LaRouche denuncia la Oficina de Ética del Congreso por anticonstitucional

2 de agosto de 2010

2 de agosto de 2010 — Lyndon LaRouche se fue al meollo del asunto en la campaña racista que está encabezando el gobierno de Obama en contra de congresistas selectos, como los demócratas Charles Rangel (Nueva York) y Maxine Waters (California), utilizando la Oficina de Ética del Congreso (OCE por siglas en inglés) para tratar de aniquilar a sus oponentes políticos acusándolos de "corrupción".

"La OCE no es un cuerpo elegido y no tiene facultades de gobierno", declaró LaRouche. "Es totalmente anticonstitucional. Está podrida y se tiene que erradicar. La forma en cómo se comporta esta cosa y la forma en que funciona, es contraria a la intención de la Constitución. Así que si emite un fallo anticonstitucional, se debe reconocer como anticonstitucional. Y tiene que haber una intervención en donde se diga: esto tiene que arrojarse a la basura, porque los procedimientos fueron anticonstitucionales por naturaleza".

"La cuestión es que, no puede haber un sustituto de la Constitución. Si no le gusta lo que hace la Constitución, en los efectos de su aplicación, entonces tienes que plantear otras cuestiones".

"Se tienen que desacreditar" esas operaciones golpistas de la OCE con motivos políticos, señaló LaRouche, "El problema es que el presidente actual está utilizando esta cosa, junto con sus cómplices en las dos ramas del Congreso, para llevar a cabo este tipo de cosas. Debería prohibirse su uso en cualquier tiempo futuro. No es una función legítima del gobierno".

Además de los ataques en contra del congresista Rangel, la OCE está a punto de enviar los "cargos" a la Comisión de Ética de la Cámara de Representantes en contra de la congresista Maxine Waters, quien ha dejado en claro, al igual que Rangel, que no tiene intenciones de llegar a una componenda para evitar el enjuiciamiento en la Cámara de Representantes, si llega a eso.
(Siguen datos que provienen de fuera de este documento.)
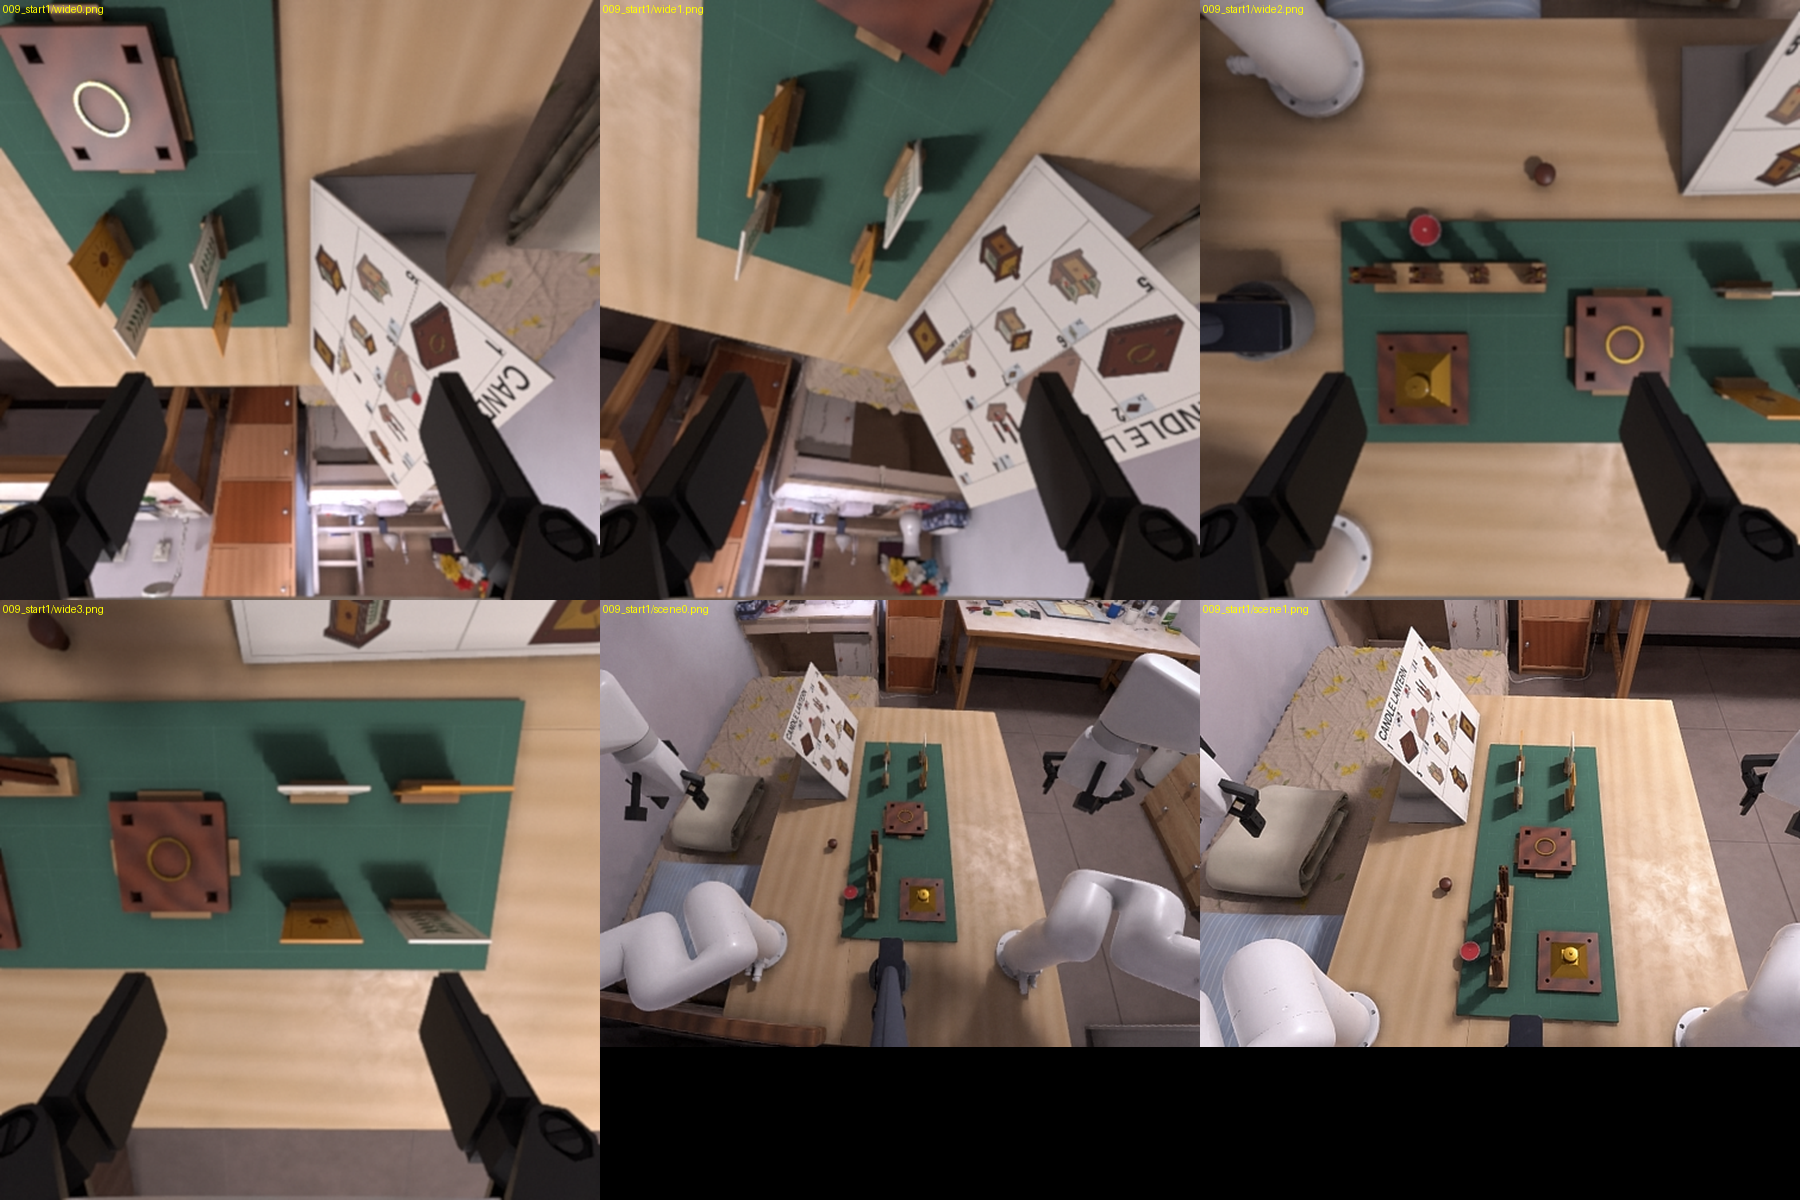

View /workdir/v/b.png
La OCE fue creada mediante la Resolución 895 de la Cámara de Representantes el 11 de marzo de 2008, como un cuerpo independiente de seis individuos —ninguno de ellos congresista en funciones— escogidos a dedo por quien presida la Cámara de Representantes y el dirigente de la bancada de minoría de la misma Cámara. Cuando se aprobó, el congresista demócrata Neil Aberbrombie (Hawai) esgrimió argumentos en contra de la OCE, diciendo que sus sugerencias podrían interpretarse como equivalentes a un veredicto de culpabilidad."Cualquier otra conclusión por parte de la Comisión de Ética de la Cámara de Representantes se consideraría como un encubrimiento". Abercrombie también destacó que el proyecto de ley dejaba abierto de donde debían de provenir las denuncias: "No me puedo imaginar de donde provienen las denuncias sobre ética. ¿Las dejan tiradas en la puerta"?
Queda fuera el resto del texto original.